Prince, Pen, and Sword offers a synoptic interpretation of rulers and elites in Eurasia from the fourteenth to the eighteenth century. Four core chapters zoom in on the tensions and connections at court, on the nexus between rulers and religious authority, on the status, function, and self-perceptions of military and administrative elites respectively. Two additional concise chapters provide a focused analysis of the construction of specific dynasties (the Golden Horde and the Habsburgs) and narratives of kingship found in fiction throughout Eurasia. The contributors and editors, authorities in their fields, systematically bring together specialised literature on numerous Eurasian kingdoms and empires. This book is a careful and thought-provoking experiment in the global, comparative and connected history of rulers and elites.

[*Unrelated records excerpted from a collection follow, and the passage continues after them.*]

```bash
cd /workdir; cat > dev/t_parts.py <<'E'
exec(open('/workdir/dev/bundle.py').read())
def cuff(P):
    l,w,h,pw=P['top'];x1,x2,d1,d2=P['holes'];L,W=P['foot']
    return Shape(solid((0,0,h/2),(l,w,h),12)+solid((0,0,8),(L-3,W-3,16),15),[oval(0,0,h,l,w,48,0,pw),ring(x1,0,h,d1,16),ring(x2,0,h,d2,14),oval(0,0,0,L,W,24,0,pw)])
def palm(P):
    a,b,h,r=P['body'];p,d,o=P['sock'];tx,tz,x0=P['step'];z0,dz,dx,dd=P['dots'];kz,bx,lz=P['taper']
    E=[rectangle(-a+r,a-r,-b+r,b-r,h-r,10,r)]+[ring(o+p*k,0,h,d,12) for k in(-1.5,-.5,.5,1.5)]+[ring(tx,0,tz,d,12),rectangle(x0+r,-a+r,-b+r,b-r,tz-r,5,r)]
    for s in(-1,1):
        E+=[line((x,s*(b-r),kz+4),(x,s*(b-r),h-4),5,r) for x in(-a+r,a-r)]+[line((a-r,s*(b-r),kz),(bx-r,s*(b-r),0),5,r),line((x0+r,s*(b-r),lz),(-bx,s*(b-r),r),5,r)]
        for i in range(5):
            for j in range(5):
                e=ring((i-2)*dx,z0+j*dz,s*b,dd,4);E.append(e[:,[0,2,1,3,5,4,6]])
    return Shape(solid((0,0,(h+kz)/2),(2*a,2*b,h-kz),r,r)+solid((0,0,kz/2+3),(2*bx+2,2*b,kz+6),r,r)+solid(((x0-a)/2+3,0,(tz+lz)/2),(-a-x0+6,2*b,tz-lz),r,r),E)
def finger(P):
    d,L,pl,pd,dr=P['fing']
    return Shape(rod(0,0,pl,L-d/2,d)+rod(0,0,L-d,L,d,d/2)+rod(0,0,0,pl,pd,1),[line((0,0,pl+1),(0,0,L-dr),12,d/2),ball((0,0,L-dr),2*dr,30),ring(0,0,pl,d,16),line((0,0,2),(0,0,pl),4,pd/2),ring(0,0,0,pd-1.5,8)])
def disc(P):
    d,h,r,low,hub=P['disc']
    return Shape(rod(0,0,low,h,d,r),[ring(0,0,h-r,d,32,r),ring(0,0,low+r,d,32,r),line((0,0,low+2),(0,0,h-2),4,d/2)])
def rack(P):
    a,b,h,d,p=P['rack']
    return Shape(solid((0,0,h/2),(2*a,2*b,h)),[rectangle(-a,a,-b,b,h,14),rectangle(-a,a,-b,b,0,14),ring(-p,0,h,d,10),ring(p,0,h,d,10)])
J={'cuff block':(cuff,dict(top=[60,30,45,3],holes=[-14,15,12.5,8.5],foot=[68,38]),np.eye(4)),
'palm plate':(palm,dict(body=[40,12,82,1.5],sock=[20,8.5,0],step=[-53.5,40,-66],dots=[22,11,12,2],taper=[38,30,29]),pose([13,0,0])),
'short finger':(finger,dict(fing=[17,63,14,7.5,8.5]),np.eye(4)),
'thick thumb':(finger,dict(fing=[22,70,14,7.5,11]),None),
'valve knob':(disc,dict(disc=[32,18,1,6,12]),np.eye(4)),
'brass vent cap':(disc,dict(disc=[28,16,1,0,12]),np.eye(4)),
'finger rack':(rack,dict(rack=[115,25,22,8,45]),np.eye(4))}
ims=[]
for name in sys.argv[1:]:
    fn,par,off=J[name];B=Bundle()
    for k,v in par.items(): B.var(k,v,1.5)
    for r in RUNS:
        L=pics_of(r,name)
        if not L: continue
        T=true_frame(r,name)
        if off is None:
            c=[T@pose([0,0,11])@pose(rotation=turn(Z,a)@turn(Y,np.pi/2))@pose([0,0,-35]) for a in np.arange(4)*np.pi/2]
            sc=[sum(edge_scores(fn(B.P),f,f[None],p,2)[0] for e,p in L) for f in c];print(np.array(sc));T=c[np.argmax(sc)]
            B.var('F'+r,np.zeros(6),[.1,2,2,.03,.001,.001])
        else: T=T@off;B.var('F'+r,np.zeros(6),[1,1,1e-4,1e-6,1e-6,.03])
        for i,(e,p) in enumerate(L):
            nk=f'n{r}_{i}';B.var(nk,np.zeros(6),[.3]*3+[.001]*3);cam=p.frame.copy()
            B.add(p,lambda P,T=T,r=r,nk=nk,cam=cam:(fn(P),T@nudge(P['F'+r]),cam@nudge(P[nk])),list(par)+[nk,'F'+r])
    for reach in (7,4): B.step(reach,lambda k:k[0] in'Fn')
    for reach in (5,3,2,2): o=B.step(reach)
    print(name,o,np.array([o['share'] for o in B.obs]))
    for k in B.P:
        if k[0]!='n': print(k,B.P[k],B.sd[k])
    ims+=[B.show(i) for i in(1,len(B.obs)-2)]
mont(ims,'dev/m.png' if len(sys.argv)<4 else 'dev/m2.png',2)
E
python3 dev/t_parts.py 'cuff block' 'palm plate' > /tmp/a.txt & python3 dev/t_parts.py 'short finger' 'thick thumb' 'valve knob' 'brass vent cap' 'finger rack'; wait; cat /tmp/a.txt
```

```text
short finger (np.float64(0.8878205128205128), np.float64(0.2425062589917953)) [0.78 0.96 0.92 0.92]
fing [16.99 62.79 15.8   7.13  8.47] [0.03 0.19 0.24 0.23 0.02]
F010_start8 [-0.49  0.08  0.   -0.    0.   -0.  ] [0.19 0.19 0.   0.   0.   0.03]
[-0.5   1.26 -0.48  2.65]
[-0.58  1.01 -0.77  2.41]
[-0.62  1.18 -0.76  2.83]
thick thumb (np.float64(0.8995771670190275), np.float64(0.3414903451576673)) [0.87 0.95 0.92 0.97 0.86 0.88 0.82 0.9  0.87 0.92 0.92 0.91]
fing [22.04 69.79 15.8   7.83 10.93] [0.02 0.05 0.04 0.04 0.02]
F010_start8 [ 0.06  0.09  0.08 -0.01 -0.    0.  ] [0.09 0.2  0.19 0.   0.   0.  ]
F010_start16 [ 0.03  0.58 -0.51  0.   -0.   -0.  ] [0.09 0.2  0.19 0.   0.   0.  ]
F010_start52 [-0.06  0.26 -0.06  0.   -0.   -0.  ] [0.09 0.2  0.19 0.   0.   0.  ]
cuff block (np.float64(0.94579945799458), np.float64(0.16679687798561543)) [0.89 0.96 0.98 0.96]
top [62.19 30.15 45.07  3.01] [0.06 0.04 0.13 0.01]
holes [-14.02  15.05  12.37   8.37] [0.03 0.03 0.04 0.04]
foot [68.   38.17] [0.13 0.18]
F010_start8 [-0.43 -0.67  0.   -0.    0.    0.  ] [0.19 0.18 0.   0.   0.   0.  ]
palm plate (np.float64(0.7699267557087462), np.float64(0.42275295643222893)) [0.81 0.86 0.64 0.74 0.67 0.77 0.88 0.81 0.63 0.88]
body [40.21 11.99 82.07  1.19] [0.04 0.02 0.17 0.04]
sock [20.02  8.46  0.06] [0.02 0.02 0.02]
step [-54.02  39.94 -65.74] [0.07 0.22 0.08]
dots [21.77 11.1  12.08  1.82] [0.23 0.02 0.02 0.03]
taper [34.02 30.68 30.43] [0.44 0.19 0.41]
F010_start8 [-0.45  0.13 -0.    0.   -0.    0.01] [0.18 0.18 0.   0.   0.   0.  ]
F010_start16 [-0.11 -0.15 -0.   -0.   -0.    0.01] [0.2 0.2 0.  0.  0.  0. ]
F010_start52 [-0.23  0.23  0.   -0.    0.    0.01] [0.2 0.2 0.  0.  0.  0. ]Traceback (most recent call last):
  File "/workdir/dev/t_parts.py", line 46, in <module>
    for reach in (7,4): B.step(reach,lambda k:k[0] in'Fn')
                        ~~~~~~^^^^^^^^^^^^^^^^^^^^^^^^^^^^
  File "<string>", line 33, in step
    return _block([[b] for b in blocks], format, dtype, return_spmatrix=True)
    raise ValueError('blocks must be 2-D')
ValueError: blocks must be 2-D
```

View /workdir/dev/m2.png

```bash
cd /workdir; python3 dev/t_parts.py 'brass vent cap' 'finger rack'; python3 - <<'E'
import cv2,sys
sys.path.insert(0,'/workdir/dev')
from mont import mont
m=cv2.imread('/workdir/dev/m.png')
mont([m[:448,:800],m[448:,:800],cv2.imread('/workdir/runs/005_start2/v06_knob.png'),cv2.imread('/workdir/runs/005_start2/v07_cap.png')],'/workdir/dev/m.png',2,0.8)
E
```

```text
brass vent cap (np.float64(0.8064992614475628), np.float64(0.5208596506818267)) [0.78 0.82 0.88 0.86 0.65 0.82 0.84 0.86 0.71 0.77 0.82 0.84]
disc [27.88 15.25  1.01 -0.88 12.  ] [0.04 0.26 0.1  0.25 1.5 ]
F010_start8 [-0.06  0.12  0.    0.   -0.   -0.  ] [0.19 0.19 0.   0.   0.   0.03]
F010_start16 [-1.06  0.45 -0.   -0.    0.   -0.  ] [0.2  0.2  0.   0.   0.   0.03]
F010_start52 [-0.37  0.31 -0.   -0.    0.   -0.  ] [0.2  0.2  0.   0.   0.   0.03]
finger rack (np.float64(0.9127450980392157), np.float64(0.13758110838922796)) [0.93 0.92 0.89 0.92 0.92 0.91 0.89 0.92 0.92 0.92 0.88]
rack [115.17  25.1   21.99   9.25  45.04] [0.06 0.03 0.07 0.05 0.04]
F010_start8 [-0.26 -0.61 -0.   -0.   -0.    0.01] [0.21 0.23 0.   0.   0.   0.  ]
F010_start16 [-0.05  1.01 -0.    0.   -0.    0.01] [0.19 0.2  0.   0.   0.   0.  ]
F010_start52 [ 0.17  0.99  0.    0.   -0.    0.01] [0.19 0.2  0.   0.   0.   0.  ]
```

Central Asia and the Silk Road

Central Asia and the Silk Road
Author: Stephan Barisitz
Publisher: Springer
Total Pages: 297
Release: 2017-04-28
Genre: Business & Economics
ISBN: 3319512137

Download Central Asia and the Silk Road Book in PDF, Epub and Kindle

This book offers a comprehensive overview of the pre-modern economic history of Central Asia and the Silk Road, covering several millennia. By analyzing an abundance of sources and materials, it illustrates the repeated economic heydays of the Silk Road, during which it linked the Orient and Occident for many centuries. Nomadic steppe empires frequently dominated Central Asia, molded its economy and influenced trade along the Silk Road. The book assesses the causes and effects of the wide-ranging overland trade booms, while also discussing various internal and external factors that led to the gradual economic decline of Central Asia and eventual demise of the Silk Road. Lastly, it explains how the economic decline gave rise to Chinese and Russian colonialism in the 18th and 19th centuries. Detailed information, e.g. on the Silk Road’s trajectories in various epochs, is offered in the form of numerous newly drafted maps.

Healing with Poisons

Healing with Poisons
Author: Yan Liu
Publisher: University of Washington Press
Total Pages: 278
Release: 2021-06-22
Genre: History
ISBN: 0295749016

Download Healing with Poisons Book in PDF, Epub and Kindle

Open access edition: DOI 10.6069/9780295749013 At first glance, medicine and poison might seem to be opposites. But in China’s formative era of pharmacy (200–800 CE), poisons were strategically employed as healing agents to cure everything from abdominal pain to epidemic disease. Healing with Poisons explores the ways physicians, religious figures, court officials, and laypersons used toxic substances to both relieve acute illnesses and enhance life. It illustrates how the Chinese concept of du—a word carrying a core meaning of “potency”—led practitioners to devise a variety of methods to transform dangerous poisons into effective medicines. Recounting scandals and controversies involving poisons from the Era of Division to the Tang, historian Yan Liu considers how the concept of du was central to how the people of medieval China perceived both their bodies and the body politic. He also examines the wide range of toxic minerals, plants, and animal products used in classical Chinese pharmacy, including everything from the herb aconite to the popular recreational drug Five-Stone Powder. By recovering alternative modes of understanding wellness and the body’s interaction with foreign substances, this study cautions against arbitrary classifications and exemplifies the importance of paying attention to the technical, political, and cultural conditions in which substances become truly meaningful. Healing with Poisons is freely available in an open access edition thanks to TOME (Toward an Open Monograph Ecosystem) and the generous support of the University of Buffalo.